About the way Hailey Brooks laughed while adjusting camera settings earlier that afternoon. About the ease in her smile now compared to the heartbreak she carried years ago.
Then softly:
“Yeah.” A faint smile touched his face. “I think she really is.”
And honestly?
That mattered to him more than he expected.
Because part of Lucas would probably always carry love for the girl who loved him loudly first.
Not romantic love anymore.
Something gentler.
Gratitude maybe.
The kind that stayed quietly inside a person forever.
Ava looked up at him carefully after a moment.
“You still feel guilty sometimes.”
Not a question.
Lucas exhaled softly.
“Less now.”
“But still sometimes.”
He nodded once.
Ava stayed quiet for a second before whispering gently:
“I think that’s because you never stopped caring about her pain.”
God.
The truth inside that sentence settled deeply into his chest.
Because maybe that was it.
Lucas never regretted choosing Ava.
Not once.
But he regretted that someone kind had to cry because his heart belonged somewhere else.
Ava intertwined their fingers more tightly afterward.
Then softly:
“You know what I think?”
“What?”
“I think loving someone means leaving part of yourself with them forever.” Her gray eyes softened while looking at him. “And I think she’ll always carry part of you too.”
The maturity and kindness inside her voice nearly ruined him emotionally even now.
Lucas leaned down slowly before kissing her temple softly.
“You always understand things too well.”
“That’s because I’m emotionally exhausted.”
A laugh escaped him quietly.
God.
Even after everything, she still made life feel lighter.
Below them, the campus buzzed with graduation excitement. Students wandered across sidewalks taking photographs beneath glowing lights while music drifted through the warm spring night.
Two years.
It amazed Lucas sometimes how much could change in two years.
Once upon a time, he sat alone in the library convinced loneliness was permanent.
Then Hailey taught him how it felt to be loved openly.
And Ava taught him how it felt to stay.
Both changed him.
Both mattered.
But only one became the person he wanted beside him for every ordinary moment afterward.
Ava rested her head gently against his shoulder while warm wind moved around them.
Then softly, almost sleepily, she whispered:
“You know I still have that first photograph, right?”
Lucas smiled faintly.
“The library one?”
She nodded against him.
“The way you were looking at me in it still makes me emotional.”
God.
He remembered that photograph perfectly.
The quiet beginning of everything.
The moment before he fully understood his own heart.
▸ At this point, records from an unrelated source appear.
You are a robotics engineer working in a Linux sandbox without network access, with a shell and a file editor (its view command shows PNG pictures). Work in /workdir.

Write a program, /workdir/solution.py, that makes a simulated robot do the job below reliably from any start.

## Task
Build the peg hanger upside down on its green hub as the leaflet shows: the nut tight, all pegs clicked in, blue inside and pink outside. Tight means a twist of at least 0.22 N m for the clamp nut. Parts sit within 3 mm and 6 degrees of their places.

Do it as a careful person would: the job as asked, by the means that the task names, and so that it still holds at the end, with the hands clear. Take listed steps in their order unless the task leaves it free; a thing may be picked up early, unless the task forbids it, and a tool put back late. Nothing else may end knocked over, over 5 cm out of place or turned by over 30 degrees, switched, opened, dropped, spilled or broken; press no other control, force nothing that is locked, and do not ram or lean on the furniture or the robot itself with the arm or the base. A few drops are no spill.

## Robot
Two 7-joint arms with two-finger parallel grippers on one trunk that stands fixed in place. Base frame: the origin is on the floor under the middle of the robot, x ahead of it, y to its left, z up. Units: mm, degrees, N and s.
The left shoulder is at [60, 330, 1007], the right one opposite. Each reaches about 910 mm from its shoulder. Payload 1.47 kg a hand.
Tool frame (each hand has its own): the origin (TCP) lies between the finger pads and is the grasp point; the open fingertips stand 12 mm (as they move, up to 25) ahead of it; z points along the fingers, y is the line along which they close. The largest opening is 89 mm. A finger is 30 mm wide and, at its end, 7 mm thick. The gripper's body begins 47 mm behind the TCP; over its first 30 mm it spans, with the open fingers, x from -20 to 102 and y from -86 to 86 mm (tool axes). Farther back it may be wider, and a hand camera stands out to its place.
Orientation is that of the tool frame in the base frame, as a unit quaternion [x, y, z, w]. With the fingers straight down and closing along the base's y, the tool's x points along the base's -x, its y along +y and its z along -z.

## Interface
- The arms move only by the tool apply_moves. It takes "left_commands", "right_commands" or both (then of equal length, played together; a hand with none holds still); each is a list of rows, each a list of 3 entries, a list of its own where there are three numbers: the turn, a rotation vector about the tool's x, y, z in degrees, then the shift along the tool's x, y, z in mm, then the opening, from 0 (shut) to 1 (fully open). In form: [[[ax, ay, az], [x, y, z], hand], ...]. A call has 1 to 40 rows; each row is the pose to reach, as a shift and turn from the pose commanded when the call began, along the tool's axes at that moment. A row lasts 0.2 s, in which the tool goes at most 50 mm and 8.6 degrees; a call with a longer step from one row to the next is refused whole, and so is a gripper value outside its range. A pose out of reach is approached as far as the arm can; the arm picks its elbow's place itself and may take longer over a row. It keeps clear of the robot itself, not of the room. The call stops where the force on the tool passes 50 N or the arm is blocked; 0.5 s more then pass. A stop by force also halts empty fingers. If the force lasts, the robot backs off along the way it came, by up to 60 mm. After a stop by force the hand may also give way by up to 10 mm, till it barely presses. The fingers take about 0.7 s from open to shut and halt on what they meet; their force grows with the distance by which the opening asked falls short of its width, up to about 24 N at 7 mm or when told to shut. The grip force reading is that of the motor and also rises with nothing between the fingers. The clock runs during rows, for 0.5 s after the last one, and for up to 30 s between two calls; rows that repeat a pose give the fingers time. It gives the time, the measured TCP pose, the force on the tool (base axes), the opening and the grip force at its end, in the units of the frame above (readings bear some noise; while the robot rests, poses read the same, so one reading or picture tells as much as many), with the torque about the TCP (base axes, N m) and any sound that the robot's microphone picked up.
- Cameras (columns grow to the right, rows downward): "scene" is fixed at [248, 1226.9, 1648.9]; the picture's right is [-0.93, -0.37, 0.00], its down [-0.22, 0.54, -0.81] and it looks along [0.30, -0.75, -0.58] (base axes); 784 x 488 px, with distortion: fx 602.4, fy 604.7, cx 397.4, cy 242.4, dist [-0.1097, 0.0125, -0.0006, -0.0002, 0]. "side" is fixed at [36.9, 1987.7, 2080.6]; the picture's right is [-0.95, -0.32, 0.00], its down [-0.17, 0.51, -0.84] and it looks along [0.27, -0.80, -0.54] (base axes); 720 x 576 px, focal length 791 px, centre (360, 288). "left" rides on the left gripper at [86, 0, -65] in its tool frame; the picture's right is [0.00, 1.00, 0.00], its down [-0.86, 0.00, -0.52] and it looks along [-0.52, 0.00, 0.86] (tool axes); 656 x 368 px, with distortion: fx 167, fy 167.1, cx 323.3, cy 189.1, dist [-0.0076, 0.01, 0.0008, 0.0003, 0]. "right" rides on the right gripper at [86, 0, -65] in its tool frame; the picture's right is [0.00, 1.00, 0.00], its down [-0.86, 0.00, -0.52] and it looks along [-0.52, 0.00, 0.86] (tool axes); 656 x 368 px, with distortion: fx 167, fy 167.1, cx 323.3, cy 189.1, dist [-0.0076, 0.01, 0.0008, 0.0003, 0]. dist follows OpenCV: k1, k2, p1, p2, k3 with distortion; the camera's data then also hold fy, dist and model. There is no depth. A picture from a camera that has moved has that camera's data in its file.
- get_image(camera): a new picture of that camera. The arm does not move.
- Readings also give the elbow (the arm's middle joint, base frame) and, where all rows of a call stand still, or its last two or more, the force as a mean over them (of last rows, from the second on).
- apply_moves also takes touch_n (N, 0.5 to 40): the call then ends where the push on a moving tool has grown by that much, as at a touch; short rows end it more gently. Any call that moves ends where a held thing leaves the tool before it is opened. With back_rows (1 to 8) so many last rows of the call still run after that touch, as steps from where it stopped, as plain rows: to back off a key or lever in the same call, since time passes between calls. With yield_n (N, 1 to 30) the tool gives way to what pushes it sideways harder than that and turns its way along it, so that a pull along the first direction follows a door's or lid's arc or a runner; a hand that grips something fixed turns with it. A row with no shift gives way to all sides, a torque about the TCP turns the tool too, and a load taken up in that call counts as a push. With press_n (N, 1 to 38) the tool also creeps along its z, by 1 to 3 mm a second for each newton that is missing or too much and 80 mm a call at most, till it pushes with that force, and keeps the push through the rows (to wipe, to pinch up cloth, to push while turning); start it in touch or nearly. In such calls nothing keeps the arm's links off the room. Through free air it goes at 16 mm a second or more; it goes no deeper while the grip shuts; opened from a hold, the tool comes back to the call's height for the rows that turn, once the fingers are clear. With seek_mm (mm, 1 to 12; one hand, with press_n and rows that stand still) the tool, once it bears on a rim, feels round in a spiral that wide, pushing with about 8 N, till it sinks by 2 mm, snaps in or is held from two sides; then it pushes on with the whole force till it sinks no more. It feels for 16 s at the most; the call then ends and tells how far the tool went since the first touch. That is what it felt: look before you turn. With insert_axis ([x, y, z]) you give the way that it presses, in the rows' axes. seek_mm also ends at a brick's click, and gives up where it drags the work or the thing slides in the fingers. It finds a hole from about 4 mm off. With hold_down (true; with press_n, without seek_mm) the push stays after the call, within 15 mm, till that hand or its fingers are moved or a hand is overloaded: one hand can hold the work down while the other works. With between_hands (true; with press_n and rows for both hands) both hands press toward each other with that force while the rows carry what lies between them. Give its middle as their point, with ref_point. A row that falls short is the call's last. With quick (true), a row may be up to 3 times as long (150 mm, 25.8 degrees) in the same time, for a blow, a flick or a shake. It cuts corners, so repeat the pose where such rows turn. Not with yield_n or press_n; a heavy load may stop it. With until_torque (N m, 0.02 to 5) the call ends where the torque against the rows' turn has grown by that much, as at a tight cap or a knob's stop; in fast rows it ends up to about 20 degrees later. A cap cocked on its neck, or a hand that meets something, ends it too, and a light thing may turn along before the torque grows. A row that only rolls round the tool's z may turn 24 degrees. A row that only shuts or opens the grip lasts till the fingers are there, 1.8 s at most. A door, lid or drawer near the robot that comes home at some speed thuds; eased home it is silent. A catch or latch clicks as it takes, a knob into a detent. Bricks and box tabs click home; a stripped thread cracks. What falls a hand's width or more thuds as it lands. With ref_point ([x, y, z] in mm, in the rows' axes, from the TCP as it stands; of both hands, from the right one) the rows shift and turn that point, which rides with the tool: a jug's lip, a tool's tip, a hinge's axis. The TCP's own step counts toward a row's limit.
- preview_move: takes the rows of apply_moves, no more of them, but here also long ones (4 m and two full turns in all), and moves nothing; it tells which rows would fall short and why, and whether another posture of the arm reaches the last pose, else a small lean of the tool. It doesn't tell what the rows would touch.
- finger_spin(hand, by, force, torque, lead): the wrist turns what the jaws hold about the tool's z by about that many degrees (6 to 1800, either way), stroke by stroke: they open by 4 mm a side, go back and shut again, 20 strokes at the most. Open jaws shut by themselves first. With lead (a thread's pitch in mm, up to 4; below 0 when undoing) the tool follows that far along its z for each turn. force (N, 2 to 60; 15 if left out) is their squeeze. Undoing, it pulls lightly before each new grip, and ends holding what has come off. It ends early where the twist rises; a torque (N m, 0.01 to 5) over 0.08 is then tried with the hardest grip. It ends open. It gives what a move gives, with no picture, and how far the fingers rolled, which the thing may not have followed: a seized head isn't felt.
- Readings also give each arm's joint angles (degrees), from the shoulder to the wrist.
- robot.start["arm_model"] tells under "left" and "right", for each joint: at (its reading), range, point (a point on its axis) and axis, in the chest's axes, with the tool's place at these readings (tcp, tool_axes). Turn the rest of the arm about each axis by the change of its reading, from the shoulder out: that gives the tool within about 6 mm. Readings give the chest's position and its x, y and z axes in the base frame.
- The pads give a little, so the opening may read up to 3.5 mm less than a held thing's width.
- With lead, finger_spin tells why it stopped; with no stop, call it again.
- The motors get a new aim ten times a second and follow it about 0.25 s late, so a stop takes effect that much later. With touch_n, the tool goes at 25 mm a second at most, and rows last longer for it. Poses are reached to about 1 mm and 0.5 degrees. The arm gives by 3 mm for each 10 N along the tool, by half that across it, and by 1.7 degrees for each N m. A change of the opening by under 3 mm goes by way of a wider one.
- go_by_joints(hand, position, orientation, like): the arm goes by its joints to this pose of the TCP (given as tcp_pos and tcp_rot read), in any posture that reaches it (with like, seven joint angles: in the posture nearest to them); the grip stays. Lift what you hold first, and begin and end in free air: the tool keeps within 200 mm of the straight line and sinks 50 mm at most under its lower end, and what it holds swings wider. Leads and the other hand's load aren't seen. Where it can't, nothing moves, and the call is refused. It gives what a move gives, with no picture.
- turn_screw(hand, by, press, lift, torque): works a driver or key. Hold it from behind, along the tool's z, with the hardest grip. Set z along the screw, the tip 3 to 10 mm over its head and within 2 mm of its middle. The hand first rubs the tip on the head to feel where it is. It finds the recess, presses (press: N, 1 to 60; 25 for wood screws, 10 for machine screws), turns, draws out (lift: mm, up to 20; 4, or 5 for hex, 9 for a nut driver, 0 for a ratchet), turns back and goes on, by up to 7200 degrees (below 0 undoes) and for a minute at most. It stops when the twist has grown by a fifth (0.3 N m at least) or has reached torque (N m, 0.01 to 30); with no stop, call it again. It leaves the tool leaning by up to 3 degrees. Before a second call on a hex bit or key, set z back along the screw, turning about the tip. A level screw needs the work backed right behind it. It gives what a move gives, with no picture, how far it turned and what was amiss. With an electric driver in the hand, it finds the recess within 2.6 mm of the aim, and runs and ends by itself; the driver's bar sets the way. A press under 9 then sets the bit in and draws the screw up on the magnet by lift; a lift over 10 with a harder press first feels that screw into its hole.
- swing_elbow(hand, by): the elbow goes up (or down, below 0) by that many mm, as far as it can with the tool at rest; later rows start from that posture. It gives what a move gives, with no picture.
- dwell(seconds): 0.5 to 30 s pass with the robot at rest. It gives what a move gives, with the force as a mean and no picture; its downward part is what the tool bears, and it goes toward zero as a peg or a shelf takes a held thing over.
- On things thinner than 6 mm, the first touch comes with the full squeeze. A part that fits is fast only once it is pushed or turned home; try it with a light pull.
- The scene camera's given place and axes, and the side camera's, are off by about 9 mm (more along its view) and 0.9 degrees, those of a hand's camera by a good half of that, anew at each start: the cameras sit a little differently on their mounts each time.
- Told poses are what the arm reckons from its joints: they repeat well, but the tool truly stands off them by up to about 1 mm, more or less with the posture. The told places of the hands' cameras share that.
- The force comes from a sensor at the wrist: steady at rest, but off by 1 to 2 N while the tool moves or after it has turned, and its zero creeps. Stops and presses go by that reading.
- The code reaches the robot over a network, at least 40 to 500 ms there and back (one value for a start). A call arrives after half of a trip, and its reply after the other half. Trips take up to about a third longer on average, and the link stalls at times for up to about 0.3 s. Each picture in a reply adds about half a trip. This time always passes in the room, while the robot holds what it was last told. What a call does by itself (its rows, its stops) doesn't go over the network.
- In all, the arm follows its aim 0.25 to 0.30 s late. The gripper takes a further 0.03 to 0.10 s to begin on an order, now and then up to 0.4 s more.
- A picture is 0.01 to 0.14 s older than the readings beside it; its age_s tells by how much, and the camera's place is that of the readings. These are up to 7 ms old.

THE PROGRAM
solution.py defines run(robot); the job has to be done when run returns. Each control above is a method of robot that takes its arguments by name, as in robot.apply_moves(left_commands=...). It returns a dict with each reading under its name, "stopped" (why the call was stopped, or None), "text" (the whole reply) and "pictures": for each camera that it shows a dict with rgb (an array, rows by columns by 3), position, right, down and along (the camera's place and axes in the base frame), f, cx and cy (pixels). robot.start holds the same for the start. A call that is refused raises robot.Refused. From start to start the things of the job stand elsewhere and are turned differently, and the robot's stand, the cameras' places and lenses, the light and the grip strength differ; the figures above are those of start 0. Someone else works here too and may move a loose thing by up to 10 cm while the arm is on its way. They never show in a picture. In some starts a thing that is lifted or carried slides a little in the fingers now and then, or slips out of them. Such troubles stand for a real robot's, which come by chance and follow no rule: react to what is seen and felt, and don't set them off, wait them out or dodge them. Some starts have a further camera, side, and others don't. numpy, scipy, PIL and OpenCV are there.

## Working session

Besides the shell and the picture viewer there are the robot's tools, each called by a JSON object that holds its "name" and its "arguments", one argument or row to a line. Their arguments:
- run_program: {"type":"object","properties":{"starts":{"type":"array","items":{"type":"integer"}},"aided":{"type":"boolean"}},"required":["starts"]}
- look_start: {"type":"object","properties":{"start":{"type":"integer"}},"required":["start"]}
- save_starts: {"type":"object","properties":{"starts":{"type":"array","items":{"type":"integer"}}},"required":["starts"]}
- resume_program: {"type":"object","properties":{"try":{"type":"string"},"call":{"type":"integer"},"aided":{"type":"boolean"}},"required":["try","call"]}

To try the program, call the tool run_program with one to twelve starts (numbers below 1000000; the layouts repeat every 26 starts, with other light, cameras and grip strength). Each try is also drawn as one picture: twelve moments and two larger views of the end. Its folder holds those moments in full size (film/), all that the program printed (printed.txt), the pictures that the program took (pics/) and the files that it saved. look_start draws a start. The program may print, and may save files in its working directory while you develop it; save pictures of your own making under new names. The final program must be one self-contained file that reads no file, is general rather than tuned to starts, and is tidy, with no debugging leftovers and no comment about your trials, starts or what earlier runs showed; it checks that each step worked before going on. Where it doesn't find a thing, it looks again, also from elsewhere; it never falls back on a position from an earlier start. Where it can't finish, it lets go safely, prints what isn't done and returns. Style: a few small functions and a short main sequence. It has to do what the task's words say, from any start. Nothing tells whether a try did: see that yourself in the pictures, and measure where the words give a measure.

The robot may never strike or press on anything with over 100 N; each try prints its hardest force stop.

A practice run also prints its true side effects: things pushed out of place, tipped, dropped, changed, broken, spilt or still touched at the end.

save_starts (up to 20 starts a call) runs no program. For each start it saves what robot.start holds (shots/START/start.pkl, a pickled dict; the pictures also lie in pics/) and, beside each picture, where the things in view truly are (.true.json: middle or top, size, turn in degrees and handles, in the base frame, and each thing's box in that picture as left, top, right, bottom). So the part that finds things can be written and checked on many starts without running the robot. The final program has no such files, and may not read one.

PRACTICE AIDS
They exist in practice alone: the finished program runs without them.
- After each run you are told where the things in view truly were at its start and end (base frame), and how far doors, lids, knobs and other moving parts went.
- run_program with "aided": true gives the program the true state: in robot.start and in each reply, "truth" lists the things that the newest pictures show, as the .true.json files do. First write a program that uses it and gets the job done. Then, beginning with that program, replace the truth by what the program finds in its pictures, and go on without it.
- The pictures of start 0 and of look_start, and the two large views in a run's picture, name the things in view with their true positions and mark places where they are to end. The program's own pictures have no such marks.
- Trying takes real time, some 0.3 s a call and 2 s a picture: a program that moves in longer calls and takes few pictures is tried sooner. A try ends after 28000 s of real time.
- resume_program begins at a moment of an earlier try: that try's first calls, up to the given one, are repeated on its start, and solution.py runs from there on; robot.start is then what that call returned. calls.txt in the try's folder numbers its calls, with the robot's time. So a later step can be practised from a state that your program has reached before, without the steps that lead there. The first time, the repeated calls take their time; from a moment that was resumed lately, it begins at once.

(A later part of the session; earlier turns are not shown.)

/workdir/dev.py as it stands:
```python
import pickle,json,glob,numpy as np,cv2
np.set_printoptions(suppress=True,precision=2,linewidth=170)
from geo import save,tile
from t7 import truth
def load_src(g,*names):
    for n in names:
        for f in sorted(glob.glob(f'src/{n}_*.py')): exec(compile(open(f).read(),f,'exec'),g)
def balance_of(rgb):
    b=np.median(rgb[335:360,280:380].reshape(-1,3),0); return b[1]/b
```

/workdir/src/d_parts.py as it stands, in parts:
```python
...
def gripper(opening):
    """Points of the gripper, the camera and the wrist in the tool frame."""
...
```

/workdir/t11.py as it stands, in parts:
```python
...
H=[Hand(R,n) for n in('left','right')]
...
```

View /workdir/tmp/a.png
Lucas looked out over the city skyline glowing endlessly beneath the night sky.
Then eventually, quietly, honestly, he whispered:
“I think part of me loved you from the very beginning.”
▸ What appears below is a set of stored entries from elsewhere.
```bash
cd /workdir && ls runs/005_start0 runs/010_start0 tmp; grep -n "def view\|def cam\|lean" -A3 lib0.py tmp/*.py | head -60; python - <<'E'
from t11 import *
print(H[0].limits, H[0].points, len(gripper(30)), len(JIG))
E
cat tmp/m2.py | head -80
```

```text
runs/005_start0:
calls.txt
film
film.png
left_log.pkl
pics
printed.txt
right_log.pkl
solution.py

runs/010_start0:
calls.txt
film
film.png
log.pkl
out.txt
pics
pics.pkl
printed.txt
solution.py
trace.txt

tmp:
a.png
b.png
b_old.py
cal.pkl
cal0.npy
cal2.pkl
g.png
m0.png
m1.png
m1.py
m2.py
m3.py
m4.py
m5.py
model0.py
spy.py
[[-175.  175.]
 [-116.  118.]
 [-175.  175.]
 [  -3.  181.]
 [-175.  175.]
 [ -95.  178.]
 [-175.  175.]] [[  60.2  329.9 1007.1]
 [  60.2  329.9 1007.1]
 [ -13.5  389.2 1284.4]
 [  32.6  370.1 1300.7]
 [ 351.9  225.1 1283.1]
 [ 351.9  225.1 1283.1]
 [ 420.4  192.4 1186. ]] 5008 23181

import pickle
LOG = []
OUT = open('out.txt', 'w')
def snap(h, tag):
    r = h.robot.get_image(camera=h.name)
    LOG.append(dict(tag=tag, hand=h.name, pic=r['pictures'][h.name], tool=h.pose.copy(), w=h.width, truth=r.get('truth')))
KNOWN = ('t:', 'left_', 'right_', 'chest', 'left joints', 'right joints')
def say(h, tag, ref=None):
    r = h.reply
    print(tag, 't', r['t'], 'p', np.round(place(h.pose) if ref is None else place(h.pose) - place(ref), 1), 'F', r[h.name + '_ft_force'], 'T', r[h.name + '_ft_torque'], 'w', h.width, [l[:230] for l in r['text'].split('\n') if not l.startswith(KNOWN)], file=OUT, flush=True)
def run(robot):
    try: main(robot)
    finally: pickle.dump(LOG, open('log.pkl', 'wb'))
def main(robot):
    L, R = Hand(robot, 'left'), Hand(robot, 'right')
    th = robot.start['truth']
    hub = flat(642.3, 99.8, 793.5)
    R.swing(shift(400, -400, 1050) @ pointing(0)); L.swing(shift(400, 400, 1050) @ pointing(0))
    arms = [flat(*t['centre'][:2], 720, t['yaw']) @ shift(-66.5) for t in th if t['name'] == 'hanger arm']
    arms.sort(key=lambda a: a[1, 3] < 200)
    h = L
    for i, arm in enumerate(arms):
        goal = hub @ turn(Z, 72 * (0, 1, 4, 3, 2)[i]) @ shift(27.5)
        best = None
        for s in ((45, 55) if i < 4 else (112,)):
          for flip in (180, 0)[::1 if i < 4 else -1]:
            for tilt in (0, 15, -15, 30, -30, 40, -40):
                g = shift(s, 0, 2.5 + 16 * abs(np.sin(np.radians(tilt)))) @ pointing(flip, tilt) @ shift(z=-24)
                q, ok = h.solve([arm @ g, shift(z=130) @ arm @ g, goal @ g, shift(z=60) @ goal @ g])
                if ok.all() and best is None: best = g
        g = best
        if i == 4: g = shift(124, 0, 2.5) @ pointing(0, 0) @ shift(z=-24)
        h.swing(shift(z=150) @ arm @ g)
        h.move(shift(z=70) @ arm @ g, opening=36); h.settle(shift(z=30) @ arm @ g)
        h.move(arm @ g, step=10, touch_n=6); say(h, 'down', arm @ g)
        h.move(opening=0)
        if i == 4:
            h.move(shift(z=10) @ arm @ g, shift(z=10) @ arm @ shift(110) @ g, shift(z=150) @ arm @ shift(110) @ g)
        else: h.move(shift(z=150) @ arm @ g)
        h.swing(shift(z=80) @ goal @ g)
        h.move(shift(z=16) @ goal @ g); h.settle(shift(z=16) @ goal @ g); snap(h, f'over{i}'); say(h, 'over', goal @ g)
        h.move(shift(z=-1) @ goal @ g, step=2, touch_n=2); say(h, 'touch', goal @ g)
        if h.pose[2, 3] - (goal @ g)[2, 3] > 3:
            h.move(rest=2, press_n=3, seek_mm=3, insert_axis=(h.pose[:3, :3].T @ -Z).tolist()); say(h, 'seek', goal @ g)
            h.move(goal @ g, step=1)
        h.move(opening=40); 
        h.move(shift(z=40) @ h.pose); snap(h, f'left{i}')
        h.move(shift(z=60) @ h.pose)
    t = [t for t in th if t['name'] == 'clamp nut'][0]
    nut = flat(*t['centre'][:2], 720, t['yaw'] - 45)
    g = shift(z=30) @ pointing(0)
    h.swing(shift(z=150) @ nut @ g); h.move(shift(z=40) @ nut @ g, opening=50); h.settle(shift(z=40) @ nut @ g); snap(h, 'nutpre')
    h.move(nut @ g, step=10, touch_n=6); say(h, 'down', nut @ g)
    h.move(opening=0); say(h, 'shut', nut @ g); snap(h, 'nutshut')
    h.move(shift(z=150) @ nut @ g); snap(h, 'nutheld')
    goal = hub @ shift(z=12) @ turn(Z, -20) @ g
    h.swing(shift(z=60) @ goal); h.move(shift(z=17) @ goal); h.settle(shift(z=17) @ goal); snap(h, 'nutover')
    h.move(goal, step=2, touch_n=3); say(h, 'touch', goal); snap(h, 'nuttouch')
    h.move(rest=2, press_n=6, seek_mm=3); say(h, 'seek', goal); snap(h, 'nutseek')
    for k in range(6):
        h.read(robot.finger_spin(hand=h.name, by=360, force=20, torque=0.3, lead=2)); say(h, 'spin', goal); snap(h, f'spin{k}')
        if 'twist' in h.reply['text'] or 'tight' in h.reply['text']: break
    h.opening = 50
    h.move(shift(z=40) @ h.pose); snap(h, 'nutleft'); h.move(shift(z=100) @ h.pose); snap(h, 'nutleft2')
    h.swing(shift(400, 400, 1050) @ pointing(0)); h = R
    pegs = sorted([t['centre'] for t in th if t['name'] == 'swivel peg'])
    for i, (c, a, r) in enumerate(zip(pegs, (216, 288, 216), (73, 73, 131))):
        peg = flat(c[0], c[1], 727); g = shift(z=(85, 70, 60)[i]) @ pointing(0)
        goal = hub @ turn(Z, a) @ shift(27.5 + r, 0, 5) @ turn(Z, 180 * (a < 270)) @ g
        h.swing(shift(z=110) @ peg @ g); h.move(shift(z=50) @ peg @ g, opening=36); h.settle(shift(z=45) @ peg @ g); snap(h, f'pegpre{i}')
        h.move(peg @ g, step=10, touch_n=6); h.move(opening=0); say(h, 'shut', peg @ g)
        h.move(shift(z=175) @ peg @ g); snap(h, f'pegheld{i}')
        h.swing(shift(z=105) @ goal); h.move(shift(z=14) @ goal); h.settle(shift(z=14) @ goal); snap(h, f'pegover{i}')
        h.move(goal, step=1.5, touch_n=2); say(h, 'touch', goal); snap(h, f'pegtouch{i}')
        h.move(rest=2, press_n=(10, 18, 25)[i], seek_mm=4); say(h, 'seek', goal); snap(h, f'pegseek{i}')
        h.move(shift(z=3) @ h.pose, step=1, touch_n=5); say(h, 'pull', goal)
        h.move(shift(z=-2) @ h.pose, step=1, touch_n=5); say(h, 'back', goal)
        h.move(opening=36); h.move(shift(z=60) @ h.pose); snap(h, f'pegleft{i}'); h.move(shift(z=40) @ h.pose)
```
Ava’s breathing softened immediately after hearing that.
She tilted her face upward slightly to look at him.
And God.
Even after two years, her eyes still felt like home to him.
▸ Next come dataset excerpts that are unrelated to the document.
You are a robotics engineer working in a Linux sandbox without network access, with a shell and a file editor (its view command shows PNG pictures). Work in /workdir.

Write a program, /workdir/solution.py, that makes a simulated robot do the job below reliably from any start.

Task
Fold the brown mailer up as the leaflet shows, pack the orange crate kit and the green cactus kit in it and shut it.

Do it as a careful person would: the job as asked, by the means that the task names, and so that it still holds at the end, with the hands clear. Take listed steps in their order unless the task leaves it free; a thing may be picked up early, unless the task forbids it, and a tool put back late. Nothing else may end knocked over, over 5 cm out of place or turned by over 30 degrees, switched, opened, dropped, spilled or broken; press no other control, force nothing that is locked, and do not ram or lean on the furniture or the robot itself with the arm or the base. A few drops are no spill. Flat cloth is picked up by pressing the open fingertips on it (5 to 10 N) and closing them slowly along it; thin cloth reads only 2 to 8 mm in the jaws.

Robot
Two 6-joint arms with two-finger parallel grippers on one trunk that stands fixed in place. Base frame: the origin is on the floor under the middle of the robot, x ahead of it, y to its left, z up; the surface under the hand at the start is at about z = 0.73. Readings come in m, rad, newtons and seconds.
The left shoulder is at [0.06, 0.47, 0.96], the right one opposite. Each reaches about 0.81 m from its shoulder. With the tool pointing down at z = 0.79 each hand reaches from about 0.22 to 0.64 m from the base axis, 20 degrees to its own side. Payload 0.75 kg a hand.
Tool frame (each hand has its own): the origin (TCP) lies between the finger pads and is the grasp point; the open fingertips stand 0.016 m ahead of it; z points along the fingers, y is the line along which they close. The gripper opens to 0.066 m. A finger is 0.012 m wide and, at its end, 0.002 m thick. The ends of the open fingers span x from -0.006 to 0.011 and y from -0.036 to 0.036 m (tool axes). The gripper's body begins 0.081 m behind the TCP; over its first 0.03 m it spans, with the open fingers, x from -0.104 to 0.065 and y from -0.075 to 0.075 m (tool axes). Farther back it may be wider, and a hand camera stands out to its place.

“You took your time figuring it out,” she murmured softly.
He laughed quietly.
“Yeah.”
Then more seriously:
“But I still found my way to you.”
The emotion in Ava’s expression nearly stopped his heartbeat even now.
Because somehow, unbelievably, she still looked at him like being loved by him mattered deeply.
Lucas kissed her softly beneath the city lights while the world moved quietly around them.
And somewhere far below, laughter echoed across the campus where their story first began.
Not every love story ended perfectly.
Some ended with heartbreak.
Some ended with goodbye.
But this one?
This one ended with two lonely people finding a home inside each other.
And honestly, for Lucas Reed, that was more than enough.